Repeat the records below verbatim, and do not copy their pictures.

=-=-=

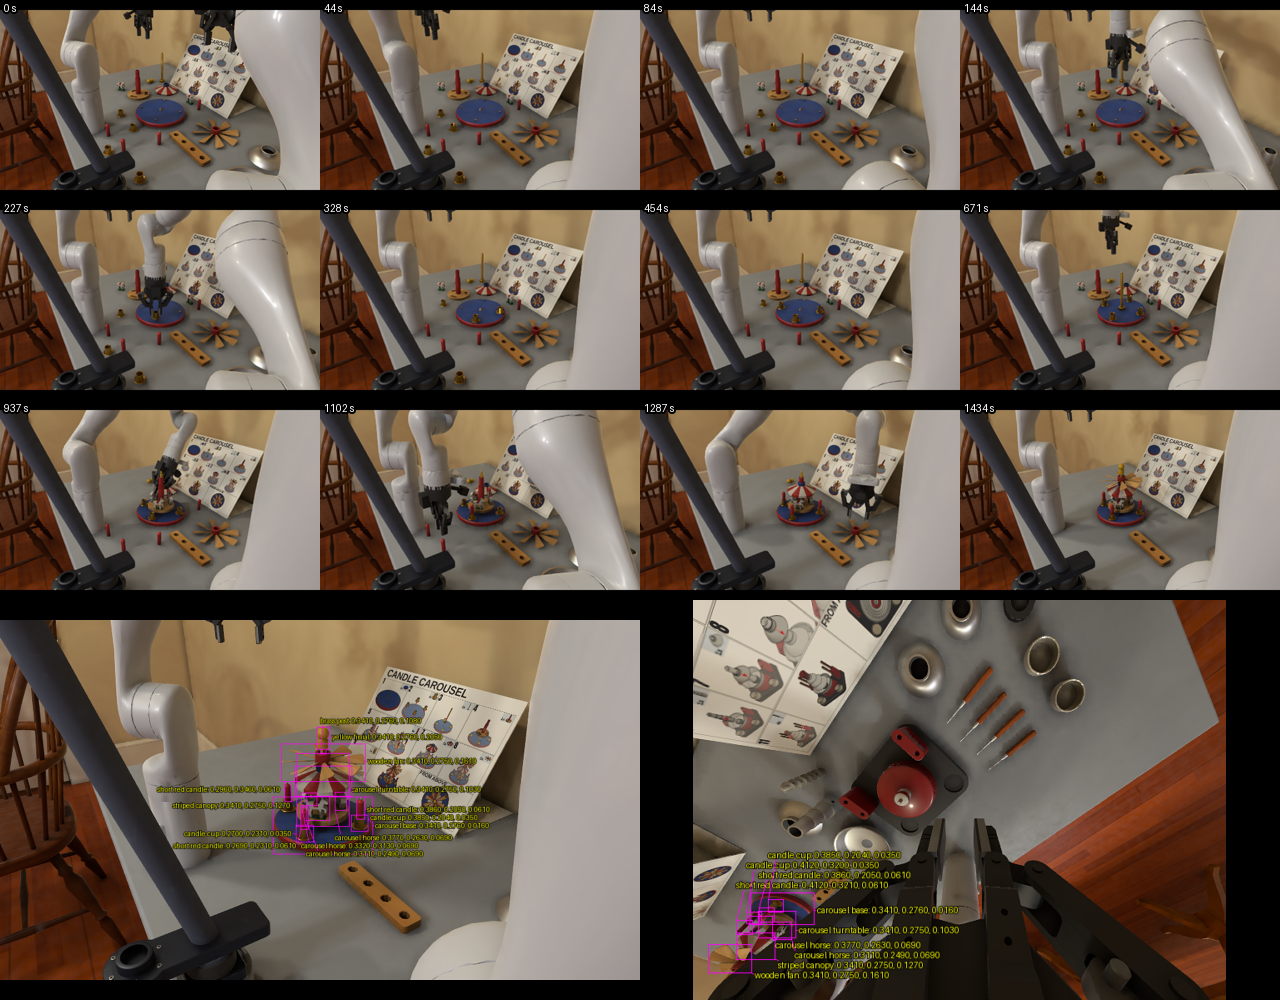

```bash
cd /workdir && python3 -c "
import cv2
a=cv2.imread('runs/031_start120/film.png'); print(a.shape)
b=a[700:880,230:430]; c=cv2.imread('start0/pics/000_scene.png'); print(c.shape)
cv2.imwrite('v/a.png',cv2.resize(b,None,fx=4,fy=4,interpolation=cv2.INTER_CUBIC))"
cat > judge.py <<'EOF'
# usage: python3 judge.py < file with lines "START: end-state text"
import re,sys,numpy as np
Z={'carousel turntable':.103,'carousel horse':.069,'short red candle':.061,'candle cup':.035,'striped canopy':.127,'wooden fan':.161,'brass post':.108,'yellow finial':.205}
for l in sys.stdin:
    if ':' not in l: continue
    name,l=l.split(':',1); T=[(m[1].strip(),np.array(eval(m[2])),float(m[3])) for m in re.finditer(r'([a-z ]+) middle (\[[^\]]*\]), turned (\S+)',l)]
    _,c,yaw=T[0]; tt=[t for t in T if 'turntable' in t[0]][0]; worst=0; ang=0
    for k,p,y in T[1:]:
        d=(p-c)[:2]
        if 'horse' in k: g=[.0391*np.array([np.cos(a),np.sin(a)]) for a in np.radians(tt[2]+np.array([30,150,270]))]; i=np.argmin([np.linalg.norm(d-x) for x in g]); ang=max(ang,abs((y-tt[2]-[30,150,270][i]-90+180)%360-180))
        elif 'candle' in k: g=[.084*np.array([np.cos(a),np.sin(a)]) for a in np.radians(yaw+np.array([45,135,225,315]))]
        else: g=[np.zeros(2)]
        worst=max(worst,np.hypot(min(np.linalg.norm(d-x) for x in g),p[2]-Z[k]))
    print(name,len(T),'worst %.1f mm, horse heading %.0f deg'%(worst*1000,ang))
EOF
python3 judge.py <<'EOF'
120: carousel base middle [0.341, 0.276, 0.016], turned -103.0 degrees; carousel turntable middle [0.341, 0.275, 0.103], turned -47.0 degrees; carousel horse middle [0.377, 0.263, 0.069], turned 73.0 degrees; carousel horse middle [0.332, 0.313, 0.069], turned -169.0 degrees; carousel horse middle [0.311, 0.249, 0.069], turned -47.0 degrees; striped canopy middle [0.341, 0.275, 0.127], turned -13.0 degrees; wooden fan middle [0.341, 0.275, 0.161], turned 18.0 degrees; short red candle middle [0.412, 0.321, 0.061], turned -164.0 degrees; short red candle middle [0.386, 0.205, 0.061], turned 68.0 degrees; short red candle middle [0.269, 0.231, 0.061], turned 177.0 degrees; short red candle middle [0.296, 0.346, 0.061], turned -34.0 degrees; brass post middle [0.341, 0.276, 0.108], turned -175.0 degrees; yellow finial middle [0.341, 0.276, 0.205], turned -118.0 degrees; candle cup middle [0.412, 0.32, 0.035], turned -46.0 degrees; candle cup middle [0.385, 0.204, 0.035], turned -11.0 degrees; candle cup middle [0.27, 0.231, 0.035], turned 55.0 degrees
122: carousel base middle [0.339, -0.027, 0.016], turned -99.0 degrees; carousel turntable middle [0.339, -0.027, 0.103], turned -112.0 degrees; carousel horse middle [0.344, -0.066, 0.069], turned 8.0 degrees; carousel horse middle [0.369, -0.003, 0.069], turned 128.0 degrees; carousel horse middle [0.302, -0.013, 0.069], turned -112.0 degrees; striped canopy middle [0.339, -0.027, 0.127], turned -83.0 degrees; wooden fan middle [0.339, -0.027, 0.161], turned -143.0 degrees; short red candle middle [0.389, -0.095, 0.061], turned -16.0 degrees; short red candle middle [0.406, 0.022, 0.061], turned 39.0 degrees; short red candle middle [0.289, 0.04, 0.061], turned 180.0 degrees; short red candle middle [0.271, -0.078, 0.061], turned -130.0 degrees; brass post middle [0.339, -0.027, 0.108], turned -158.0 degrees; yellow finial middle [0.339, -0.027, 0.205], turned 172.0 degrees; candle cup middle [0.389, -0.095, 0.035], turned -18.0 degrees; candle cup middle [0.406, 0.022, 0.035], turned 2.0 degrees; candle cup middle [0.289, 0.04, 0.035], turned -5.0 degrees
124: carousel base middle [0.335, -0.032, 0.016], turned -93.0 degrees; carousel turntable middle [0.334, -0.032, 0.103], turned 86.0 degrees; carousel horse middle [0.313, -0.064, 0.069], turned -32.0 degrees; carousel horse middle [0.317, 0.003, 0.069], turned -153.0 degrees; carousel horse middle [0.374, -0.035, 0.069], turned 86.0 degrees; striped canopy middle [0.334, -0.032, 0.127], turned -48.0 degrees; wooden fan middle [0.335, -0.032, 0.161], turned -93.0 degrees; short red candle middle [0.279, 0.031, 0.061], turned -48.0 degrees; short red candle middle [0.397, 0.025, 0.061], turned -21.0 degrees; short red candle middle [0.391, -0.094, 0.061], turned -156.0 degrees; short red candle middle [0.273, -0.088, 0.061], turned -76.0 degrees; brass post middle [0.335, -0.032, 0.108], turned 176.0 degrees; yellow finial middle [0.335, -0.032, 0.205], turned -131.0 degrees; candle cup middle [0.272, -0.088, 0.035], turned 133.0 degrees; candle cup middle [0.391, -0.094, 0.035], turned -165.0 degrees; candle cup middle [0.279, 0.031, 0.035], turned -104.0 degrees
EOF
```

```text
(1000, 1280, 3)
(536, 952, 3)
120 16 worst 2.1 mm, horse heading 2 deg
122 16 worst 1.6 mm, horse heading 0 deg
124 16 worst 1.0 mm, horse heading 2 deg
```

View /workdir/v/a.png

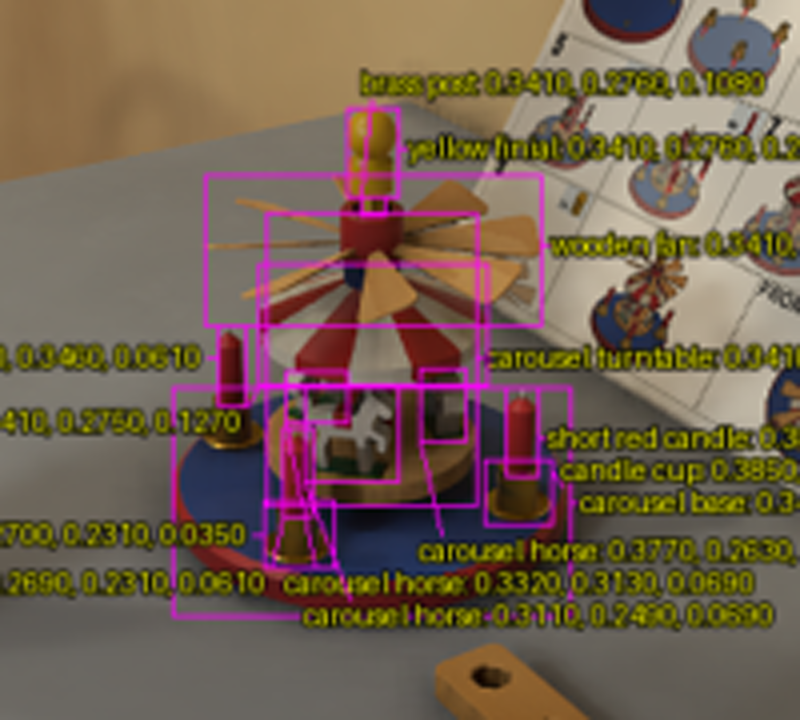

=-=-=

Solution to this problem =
```bash
cd /workdir && python3 -c "
import cv2
a=cv2.imread('runs/031_start120/film.png'); print(a.shape)
b=a[700:880,230:430]; c=cv2.imread('start0/pics/000_scene.png'); print(c.shape)
cv2.imwrite('v/a.png',cv2.resize(b,None,fx=4,fy=4,interpolation=cv2.INTER_CUBIC))"
cat > judge.py <<'EOF'
# usage: python3 judge.py < file with lines "START: end-state text"
import re,sys,numpy as np
Z={'carousel turntable':.103,'carousel horse':.069,'short red candle':.061,'candle cup':.035,'striped canopy':.127,'wooden fan':.161,'brass post':.108,'yellow finial':.205}
for l in sys.stdin:
    if ':' not in l: continue
    name,l=l.split(':',1); T=[(m[1].strip(),np.array(eval(m[2])),float(m[3])) for m in re.finditer(r'([a-z ]+) middle (\[[^\]]*\]), turned (\S+)',l)]
    _,c,yaw=T[0]; tt=[t for t in T if 'turntable' in t[0]][0]; worst=0; ang=0
    for k,p,y in T[1:]:
        d=(p-c)[:2]
        if 'horse' in k: g=[.0391*np.array([np.cos(a),np.sin(a)]) for a in np.radians(tt[2]+np.array([30,150,270]))]; i=np.argmin([np.linalg.norm(d-x) for x in g]); ang=max(ang,abs((y-tt[2]-[30,150,270][i]-90+180)%360-180))
        elif 'candle' in k: g=[.084*np.array([np.cos(a),np.sin(a)]) for a in np.radians(yaw+np.array([45,135,225,315]))]
        else: g=[np.zeros(2)]
        worst=max(worst,np.hypot(min(np.linalg.norm(d-x) for x in g),p[2]-Z[k]))
    print(name,len(T),'worst %.1f mm, horse heading %.0f deg'%(worst*1000,ang))
EOF
python3 judge.py <<'EOF'
120: carousel base middle [0.341, 0.276, 0.016], turned -103.0 degrees; carousel turntable middle [0.341, 0.275, 0.103], turned -47.0 degrees; carousel horse middle [0.377, 0.263, 0.069], turned 73.0 degrees; carousel horse middle [0.332, 0.313, 0.069], turned -169.0 degrees; carousel horse middle [0.311, 0.249, 0.069], turned -47.0 degrees; striped canopy middle [0.341, 0.275, 0.127], turned -13.0 degrees; wooden fan middle [0.341, 0.275, 0.161], turned 18.0 degrees; short red candle middle [0.412, 0.321, 0.061], turned -164.0 degrees; short red candle middle [0.386, 0.205, 0.061], turned 68.0 degrees; short red candle middle [0.269, 0.231, 0.061], turned 177.0 degrees; short red candle middle [0.296, 0.346, 0.061], turned -34.0 degrees; brass post middle [0.341, 0.276, 0.108], turned -175.0 degrees; yellow finial middle [0.341, 0.276, 0.205], turned -118.0 degrees; candle cup middle [0.412, 0.32, 0.035], turned -46.0 degrees; candle cup middle [0.385, 0.204, 0.035], turned -11.0 degrees; candle cup middle [0.27, 0.231, 0.035], turned 55.0 degrees
122: carousel base middle [0.339, -0.027, 0.016], turned -99.0 degrees; carousel turntable middle [0.339, -0.027, 0.103], turned -112.0 degrees; carousel horse middle [0.344, -0.066, 0.069], turned 8.0 degrees; carousel horse middle [0.369, -0.003, 0.069], turned 128.0 degrees; carousel horse middle [0.302, -0.013, 0.069], turned -112.0 degrees; striped canopy middle [0.339, -0.027, 0.127], turned -83.0 degrees; wooden fan middle [0.339, -0.027, 0.161], turned -143.0 degrees; short red candle middle [0.389, -0.095, 0.061], turned -16.0 degrees; short red candle middle [0.406, 0.022, 0.061], turned 39.0 degrees; short red candle middle [0.289, 0.04, 0.061], turned 180.0 degrees; short red candle middle [0.271, -0.078, 0.061], turned -130.0 degrees; brass post middle [0.339, -0.027, 0.108], turned -158.0 degrees; yellow finial middle [0.339, -0.027, 0.205], turned 172.0 degrees; candle cup middle [0.389, -0.095, 0.035], turned -18.0 degrees; candle cup middle [0.406, 0.022, 0.035], turned 2.0 degrees; candle cup middle [0.289, 0.04, 0.035], turned -5.0 degrees
124: carousel base middle [0.335, -0.032, 0.016], turned -93.0 degrees; carousel turntable middle [0.334, -0.032, 0.103], turned 86.0 degrees; carousel horse middle [0.313, -0.064, 0.069], turned -32.0 degrees; carousel horse middle [0.317, 0.003, 0.069], turned -153.0 degrees; carousel horse middle [0.374, -0.035, 0.069], turned 86.0 degrees; striped canopy middle [0.334, -0.032, 0.127], turned -48.0 degrees; wooden fan middle [0.335, -0.032, 0.161], turned -93.0 degrees; short red candle middle [0.279, 0.031, 0.061], turned -48.0 degrees; short red candle middle [0.397, 0.025, 0.061], turned -21.0 degrees; short red candle middle [0.391, -0.094, 0.061], turned -156.0 degrees; short red candle middle [0.273, -0.088, 0.061], turned -76.0 degrees; brass post middle [0.335, -0.032, 0.108], turned 176.0 degrees; yellow finial middle [0.335, -0.032, 0.205], turned -131.0 degrees; candle cup middle [0.272, -0.088, 0.035], turned 133.0 degrees; candle cup middle [0.391, -0.094, 0.035], turned -165.0 degrees; candle cup middle [0.279, 0.031, 0.035], turned -104.0 degrees
EOF
```

```text
(1000, 1280, 3)
(536, 952, 3)
120 16 worst 2.1 mm, horse heading 2 deg
122 16 worst 1.6 mm, horse heading 0 deg
124 16 worst 1.0 mm, horse heading 2 deg
```

View /workdir/v/a.png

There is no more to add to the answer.